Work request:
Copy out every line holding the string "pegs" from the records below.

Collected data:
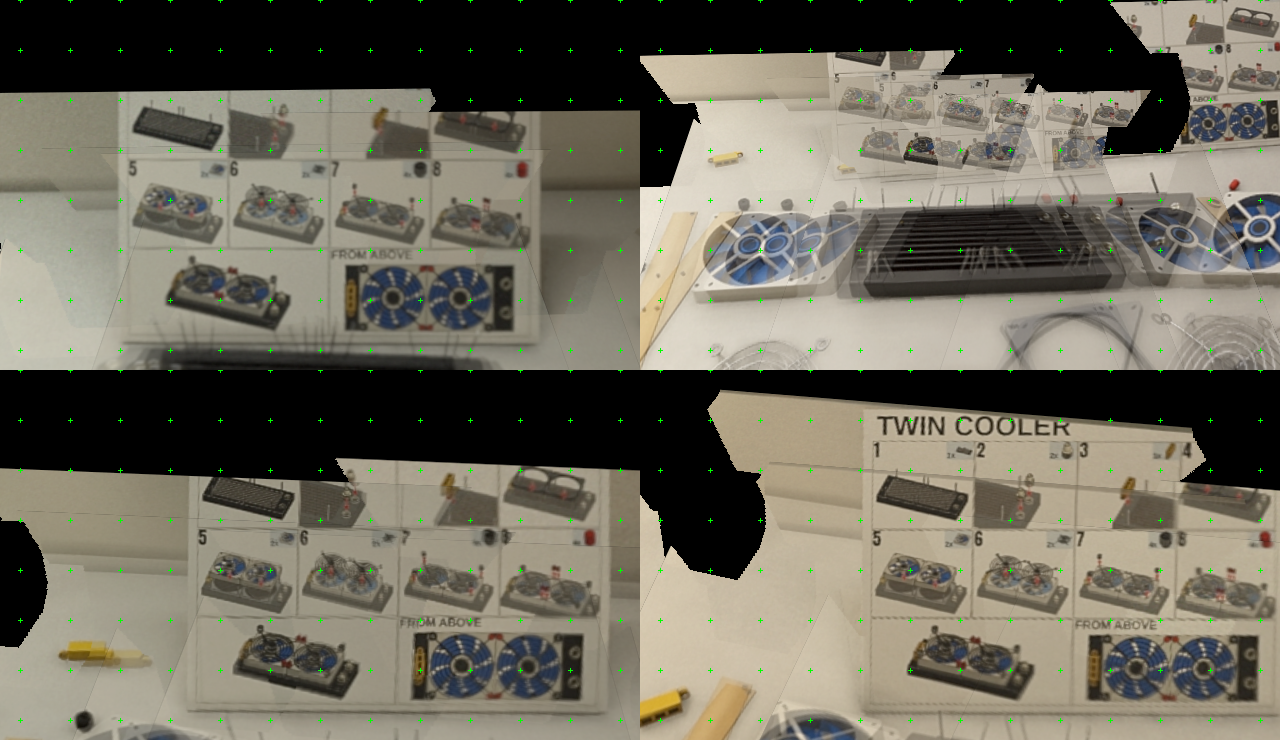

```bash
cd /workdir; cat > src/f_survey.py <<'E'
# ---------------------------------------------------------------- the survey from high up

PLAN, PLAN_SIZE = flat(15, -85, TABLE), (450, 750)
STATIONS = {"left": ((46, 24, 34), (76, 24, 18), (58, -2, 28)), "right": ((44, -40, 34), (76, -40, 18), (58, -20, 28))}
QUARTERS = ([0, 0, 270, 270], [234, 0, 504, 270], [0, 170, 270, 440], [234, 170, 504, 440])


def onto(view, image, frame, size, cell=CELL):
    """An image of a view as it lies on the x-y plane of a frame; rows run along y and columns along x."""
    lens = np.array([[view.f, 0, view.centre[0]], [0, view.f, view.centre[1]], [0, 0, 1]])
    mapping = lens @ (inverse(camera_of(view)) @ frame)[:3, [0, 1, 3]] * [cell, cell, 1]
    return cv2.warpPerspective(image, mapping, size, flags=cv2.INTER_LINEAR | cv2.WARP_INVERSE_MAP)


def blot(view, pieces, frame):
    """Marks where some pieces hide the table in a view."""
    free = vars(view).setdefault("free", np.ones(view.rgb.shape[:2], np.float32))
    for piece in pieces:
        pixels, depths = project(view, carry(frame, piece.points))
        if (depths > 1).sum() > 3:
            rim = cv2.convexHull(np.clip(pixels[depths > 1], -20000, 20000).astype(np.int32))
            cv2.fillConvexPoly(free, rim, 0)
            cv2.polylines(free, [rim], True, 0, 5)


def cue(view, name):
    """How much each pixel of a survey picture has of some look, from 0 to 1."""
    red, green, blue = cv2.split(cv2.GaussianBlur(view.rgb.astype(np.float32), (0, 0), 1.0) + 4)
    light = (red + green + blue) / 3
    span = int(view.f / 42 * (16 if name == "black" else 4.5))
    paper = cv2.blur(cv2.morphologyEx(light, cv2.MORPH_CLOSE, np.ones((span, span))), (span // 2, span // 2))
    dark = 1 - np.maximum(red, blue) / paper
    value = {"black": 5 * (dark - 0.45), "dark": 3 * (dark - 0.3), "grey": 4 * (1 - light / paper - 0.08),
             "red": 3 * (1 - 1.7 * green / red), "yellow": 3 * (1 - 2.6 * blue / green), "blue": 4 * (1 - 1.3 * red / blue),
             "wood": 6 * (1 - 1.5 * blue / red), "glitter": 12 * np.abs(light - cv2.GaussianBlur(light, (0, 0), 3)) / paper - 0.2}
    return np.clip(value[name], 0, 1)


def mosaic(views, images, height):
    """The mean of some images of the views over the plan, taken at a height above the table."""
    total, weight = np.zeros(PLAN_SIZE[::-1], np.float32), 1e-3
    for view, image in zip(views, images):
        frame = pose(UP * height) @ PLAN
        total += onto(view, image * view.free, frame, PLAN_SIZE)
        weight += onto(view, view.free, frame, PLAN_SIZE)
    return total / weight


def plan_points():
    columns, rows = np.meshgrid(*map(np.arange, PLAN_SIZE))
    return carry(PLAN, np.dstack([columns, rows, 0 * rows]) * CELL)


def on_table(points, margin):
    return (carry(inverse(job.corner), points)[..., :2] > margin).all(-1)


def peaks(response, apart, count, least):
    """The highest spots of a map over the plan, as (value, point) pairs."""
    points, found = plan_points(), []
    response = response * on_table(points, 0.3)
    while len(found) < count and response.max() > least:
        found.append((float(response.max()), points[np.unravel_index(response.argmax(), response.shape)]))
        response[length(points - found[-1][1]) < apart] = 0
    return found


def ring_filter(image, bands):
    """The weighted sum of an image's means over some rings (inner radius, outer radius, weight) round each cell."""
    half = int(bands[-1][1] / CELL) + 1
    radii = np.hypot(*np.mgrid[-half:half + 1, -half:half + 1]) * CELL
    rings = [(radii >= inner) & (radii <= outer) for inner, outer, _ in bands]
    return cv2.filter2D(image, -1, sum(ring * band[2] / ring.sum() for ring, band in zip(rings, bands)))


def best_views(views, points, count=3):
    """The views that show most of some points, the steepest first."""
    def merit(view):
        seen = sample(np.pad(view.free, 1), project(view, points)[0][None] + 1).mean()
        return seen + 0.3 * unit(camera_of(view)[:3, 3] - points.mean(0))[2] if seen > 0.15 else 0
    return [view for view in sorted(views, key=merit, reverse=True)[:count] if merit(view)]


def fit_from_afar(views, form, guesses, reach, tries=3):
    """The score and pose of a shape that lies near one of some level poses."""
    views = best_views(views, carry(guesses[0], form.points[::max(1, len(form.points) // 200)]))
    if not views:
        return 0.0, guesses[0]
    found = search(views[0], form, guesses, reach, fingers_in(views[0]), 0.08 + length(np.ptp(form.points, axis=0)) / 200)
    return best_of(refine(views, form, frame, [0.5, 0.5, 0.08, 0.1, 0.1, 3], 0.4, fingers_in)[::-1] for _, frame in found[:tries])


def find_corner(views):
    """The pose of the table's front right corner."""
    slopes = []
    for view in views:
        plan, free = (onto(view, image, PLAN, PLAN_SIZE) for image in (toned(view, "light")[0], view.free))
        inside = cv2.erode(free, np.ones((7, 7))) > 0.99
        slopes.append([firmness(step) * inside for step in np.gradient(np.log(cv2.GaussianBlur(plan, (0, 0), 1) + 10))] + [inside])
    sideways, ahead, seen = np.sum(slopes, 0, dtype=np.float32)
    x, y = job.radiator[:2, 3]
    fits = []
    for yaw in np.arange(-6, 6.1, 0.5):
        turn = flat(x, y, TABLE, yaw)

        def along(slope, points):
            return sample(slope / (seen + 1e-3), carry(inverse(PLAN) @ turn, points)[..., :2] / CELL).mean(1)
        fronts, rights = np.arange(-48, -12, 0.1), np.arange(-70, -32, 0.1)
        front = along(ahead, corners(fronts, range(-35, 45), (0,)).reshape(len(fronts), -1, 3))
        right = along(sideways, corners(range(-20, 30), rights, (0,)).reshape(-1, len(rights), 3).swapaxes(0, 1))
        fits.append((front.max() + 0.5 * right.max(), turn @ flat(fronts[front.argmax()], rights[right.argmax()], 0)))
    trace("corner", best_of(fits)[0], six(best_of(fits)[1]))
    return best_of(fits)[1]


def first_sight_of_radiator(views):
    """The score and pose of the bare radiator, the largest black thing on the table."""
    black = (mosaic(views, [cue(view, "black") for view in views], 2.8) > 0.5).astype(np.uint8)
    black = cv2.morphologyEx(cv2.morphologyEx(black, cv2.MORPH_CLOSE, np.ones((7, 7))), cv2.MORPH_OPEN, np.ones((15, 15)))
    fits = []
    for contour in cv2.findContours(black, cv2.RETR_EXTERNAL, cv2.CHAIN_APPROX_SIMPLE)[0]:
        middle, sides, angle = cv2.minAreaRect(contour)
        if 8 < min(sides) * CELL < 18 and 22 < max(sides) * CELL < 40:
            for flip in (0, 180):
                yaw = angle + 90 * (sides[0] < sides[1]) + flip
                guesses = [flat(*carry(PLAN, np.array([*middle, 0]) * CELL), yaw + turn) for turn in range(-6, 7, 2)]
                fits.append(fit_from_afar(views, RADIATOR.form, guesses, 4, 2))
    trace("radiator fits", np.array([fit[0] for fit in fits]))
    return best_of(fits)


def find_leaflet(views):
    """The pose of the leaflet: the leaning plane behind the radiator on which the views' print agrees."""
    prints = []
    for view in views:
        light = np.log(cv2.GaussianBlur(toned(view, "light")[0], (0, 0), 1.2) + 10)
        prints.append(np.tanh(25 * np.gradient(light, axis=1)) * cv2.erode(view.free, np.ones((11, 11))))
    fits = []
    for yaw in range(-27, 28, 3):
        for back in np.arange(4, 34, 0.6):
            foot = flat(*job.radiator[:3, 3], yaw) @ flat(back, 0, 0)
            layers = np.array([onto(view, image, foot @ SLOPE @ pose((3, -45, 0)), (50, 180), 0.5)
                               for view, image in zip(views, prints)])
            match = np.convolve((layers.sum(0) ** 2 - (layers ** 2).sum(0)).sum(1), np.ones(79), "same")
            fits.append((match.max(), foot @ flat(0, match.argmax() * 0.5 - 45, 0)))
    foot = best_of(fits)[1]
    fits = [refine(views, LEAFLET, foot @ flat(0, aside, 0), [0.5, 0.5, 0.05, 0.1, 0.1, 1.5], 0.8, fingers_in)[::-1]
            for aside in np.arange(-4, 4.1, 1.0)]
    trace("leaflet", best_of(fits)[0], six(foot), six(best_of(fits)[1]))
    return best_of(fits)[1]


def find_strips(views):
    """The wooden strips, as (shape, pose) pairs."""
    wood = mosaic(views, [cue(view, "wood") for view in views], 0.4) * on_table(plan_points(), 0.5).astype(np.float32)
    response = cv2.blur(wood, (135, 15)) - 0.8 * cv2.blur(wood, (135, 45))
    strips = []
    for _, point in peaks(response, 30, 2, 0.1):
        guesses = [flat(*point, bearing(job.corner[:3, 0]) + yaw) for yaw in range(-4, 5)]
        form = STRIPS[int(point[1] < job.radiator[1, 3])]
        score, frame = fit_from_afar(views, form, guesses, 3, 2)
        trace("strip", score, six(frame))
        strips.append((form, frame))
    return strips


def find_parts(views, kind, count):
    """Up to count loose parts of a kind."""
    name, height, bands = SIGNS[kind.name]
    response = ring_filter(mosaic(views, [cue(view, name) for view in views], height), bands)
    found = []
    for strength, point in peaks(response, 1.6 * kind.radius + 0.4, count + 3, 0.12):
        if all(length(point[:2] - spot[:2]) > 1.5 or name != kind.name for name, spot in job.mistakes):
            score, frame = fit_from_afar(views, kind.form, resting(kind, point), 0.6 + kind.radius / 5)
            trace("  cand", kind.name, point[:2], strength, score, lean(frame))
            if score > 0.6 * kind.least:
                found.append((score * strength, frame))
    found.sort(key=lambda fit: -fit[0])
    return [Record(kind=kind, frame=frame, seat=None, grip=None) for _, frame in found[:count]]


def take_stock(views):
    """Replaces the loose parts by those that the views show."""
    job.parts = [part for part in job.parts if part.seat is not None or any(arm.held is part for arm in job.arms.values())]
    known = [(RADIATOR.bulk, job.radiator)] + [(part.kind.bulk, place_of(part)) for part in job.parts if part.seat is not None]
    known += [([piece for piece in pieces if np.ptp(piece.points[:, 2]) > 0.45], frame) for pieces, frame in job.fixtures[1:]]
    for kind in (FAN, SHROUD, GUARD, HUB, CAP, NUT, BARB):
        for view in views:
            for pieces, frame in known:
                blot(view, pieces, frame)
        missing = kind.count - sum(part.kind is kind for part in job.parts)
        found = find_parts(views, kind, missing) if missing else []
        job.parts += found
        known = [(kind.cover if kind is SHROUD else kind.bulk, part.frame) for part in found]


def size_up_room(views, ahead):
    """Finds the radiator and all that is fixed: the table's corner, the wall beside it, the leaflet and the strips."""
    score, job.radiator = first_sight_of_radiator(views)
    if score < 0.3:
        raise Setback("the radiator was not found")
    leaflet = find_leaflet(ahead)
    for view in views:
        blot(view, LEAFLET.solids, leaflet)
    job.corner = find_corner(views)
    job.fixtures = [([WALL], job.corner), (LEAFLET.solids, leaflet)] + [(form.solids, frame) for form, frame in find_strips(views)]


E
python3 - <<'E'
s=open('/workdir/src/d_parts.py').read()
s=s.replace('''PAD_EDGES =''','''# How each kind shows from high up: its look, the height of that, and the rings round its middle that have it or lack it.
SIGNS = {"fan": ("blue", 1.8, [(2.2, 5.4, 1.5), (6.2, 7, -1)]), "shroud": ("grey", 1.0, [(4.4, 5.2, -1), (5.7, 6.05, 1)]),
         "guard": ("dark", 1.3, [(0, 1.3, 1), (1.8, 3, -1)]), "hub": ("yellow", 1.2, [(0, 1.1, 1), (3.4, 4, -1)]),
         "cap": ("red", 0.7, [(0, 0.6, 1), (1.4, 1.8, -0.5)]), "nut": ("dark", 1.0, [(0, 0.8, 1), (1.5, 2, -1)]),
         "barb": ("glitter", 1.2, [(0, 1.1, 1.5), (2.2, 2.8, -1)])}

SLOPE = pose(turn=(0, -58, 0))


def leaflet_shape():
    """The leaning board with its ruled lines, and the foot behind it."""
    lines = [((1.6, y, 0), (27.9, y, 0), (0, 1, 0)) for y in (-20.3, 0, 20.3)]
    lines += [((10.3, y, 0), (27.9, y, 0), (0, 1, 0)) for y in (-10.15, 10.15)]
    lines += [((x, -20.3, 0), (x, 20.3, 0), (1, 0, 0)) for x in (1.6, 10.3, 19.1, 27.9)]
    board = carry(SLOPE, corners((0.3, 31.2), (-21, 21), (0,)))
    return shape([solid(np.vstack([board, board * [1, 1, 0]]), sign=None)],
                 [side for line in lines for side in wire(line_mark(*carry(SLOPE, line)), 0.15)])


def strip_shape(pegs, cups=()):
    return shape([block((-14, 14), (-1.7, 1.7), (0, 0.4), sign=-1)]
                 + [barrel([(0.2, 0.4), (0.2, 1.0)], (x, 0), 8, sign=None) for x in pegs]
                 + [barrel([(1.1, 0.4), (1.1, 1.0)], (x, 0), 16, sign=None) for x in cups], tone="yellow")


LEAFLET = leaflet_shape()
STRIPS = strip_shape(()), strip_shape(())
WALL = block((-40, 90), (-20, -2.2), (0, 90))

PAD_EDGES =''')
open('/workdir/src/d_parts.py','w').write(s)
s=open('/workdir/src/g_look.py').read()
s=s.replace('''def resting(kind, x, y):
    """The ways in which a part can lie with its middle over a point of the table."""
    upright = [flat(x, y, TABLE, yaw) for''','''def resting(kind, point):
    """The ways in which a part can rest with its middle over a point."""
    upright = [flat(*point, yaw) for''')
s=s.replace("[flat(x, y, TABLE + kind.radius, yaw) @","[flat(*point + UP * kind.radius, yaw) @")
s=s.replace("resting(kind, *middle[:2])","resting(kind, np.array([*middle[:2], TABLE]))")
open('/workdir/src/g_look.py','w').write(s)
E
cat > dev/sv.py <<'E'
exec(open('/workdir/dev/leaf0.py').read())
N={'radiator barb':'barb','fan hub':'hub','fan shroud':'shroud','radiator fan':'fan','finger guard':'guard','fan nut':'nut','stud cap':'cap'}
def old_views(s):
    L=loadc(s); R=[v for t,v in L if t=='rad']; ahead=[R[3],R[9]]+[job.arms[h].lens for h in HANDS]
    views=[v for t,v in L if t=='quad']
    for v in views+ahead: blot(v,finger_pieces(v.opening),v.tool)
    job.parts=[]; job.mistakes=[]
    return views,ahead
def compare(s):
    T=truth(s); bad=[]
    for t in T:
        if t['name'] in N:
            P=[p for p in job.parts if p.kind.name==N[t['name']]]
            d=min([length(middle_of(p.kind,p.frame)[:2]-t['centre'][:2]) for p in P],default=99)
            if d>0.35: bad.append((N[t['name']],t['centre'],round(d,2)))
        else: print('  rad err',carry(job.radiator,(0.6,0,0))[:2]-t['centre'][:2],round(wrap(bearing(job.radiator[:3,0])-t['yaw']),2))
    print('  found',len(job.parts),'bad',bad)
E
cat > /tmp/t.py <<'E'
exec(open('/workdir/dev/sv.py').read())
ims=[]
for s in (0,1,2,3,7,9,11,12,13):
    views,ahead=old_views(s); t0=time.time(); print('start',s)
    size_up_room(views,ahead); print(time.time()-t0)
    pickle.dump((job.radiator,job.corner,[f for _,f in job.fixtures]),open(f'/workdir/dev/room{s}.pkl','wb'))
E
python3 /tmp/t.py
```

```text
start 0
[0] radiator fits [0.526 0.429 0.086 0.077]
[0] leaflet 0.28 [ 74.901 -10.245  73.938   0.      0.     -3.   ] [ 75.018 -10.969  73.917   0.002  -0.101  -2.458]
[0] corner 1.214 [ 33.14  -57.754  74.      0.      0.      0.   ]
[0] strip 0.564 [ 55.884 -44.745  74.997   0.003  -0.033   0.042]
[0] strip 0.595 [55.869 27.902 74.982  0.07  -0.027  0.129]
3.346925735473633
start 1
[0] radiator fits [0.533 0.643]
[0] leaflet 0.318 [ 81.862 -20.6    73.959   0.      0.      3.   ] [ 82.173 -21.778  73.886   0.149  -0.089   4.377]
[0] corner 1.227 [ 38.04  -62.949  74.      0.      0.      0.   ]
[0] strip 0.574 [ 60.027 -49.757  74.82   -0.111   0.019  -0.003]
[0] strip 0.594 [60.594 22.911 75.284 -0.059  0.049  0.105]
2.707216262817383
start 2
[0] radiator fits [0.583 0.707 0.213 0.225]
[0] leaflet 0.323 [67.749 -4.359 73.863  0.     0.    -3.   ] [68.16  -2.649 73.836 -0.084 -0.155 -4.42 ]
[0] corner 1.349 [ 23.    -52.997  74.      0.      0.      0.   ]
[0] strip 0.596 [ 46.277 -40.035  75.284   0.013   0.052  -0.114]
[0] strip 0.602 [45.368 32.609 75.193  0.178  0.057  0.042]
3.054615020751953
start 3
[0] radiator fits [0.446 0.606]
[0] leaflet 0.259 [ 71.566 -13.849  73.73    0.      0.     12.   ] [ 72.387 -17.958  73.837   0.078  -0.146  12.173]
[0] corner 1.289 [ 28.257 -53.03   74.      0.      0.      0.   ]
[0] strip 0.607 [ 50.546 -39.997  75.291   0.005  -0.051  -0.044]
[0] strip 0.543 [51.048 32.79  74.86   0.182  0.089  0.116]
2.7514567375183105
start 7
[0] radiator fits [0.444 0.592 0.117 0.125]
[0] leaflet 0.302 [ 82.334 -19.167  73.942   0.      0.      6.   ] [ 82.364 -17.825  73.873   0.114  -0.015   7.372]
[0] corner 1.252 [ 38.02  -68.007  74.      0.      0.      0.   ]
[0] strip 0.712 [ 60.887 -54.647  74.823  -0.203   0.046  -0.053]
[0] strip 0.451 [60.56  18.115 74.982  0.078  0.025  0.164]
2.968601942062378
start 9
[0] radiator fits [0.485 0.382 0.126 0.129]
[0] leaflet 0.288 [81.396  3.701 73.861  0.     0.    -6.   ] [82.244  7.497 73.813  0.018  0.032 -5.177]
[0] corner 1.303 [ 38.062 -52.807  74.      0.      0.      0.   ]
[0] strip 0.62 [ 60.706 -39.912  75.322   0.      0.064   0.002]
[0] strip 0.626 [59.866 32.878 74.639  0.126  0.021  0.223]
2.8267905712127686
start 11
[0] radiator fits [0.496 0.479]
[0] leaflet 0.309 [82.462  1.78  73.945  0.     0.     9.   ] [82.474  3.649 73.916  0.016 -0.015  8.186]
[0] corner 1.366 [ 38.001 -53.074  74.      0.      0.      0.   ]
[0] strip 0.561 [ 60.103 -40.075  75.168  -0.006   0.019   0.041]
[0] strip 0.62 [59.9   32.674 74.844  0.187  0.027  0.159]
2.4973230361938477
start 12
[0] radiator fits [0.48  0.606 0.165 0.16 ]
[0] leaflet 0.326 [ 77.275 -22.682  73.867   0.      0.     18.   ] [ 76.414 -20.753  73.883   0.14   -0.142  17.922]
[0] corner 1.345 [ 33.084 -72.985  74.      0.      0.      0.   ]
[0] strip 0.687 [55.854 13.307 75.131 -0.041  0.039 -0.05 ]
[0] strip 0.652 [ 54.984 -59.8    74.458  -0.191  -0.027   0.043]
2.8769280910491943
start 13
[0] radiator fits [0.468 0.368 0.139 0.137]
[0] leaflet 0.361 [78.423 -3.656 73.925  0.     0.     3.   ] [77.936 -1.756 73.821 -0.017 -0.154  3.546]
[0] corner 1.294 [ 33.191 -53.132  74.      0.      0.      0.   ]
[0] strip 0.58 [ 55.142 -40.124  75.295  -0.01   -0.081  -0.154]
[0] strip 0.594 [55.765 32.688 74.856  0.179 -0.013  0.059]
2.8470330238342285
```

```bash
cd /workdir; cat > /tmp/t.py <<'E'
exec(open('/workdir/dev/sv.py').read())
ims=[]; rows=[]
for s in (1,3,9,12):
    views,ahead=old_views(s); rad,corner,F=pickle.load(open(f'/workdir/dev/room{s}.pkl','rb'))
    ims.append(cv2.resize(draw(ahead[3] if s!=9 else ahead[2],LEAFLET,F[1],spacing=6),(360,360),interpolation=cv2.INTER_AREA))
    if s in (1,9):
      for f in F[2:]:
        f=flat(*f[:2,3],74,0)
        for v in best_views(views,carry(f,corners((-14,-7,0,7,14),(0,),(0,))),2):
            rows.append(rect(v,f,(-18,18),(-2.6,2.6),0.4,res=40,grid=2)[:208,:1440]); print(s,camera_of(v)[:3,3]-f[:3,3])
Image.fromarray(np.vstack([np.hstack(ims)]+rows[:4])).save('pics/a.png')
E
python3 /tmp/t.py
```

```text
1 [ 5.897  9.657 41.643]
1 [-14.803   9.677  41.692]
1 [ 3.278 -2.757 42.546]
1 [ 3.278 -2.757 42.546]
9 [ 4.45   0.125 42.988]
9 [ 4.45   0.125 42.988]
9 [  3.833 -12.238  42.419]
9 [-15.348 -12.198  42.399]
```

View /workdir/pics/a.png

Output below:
def strip_shape(pegs, cups=()):
                 + [barrel([(0.2, 0.4), (0.2, 1.0)], (x, 0), 8, sign=None) for x in pegs]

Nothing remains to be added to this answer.